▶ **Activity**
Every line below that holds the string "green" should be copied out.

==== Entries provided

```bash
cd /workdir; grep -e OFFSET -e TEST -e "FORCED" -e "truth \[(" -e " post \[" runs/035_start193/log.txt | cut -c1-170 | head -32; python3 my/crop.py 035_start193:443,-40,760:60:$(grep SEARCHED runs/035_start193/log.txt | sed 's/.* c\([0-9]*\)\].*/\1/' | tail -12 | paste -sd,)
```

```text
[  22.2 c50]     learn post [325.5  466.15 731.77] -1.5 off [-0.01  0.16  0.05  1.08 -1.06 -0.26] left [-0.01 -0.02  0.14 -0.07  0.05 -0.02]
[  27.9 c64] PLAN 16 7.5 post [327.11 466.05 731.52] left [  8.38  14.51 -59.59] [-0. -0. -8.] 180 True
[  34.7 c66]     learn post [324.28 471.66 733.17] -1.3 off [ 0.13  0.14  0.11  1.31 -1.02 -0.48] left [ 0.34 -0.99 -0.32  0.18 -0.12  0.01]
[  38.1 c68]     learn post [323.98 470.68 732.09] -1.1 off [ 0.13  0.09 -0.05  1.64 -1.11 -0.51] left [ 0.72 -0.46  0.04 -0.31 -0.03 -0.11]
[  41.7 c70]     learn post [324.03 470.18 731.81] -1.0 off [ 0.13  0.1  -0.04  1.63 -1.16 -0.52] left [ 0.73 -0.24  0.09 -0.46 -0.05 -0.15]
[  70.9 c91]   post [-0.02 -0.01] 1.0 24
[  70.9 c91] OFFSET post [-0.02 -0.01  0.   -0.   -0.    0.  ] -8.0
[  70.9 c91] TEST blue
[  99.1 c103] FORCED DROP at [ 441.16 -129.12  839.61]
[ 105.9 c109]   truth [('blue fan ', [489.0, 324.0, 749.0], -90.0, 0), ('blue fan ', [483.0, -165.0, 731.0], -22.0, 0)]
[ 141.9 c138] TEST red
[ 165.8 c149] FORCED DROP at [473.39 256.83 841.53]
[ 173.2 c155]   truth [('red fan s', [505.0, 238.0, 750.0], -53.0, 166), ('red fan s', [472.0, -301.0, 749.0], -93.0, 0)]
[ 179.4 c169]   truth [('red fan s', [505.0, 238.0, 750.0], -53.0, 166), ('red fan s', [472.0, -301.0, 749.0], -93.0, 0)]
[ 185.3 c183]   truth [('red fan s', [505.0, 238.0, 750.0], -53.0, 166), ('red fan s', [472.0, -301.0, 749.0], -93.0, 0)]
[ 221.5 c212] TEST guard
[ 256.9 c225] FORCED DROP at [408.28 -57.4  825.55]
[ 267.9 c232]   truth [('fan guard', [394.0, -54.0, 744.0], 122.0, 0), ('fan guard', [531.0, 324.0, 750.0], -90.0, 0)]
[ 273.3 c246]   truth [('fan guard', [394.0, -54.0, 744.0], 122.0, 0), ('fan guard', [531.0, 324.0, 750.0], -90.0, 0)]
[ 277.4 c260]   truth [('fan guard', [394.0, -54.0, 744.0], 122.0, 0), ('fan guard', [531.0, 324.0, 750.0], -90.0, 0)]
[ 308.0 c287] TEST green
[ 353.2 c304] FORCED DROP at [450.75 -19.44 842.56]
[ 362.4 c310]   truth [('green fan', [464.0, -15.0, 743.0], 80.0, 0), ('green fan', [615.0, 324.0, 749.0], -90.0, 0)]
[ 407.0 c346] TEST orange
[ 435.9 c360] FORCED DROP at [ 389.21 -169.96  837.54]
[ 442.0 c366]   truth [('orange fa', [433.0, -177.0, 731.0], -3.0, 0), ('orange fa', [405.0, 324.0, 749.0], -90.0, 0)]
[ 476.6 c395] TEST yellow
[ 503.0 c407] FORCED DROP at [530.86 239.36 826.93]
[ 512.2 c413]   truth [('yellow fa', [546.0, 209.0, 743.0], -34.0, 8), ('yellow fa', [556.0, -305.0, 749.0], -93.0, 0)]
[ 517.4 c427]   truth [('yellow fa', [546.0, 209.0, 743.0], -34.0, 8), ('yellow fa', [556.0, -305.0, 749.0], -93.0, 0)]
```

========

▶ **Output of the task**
[ 308.0 c287] TEST green
[ 362.4 c310]   truth [('green fan', [464.0, -15.0, 743.0], 80.0, 0), ('green fan', [615.0, 324.0, 749.0], -90.0, 0)]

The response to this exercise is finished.